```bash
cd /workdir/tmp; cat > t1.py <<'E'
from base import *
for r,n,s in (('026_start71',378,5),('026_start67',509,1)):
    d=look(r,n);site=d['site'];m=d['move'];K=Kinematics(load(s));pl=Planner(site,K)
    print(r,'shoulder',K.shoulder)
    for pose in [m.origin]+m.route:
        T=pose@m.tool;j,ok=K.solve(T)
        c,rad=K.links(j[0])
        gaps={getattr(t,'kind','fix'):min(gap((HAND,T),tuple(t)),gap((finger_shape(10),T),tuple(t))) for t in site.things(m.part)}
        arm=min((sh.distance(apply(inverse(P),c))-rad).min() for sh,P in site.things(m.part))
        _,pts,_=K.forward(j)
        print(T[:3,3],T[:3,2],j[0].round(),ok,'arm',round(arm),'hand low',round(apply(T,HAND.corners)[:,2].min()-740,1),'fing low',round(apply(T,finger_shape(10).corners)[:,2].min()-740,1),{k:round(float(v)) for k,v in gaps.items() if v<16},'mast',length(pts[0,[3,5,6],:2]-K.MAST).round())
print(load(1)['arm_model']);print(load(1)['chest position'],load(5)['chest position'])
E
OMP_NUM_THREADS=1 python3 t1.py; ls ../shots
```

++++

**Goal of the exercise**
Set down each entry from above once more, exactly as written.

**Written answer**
```bash
cd /workdir/tmp; cat > t1.py <<'E'
from base import *
for r,n,s in (('026_start71',378,5),('026_start67',509,1)):
    d=look(r,n);site=d['site'];m=d['move'];K=Kinematics(load(s));pl=Planner(site,K)
    print(r,'shoulder',K.shoulder)
    for pose in [m.origin]+m.route:
        T=pose@m.tool;j,ok=K.solve(T)
        c,rad=K.links(j[0])
        gaps={getattr(t,'kind','fix'):min(gap((HAND,T),tuple(t)),gap((finger_shape(10),T),tuple(t))) for t in site.things(m.part)}
        arm=min((sh.distance(apply(inverse(P),c))-rad).min() for sh,P in site.things(m.part))
        _,pts,_=K.forward(j)
        print(T[:3,3],T[:3,2],j[0].round(),ok,'arm',round(arm),'hand low',round(apply(T,HAND.corners)[:,2].min()-740,1),'fing low',round(apply(T,finger_shape(10).corners)[:,2].min()-740,1),{k:round(float(v)) for k,v in gaps.items() if v<16},'mast',length(pts[0,[3,5,6],:2]-K.MAST).round())
print(load(1)['arm_model']);print(load(1)['chest position'],load(5)['chest position'])
E
OMP_NUM_THREADS=1 python3 t1.py; ls ../shots
```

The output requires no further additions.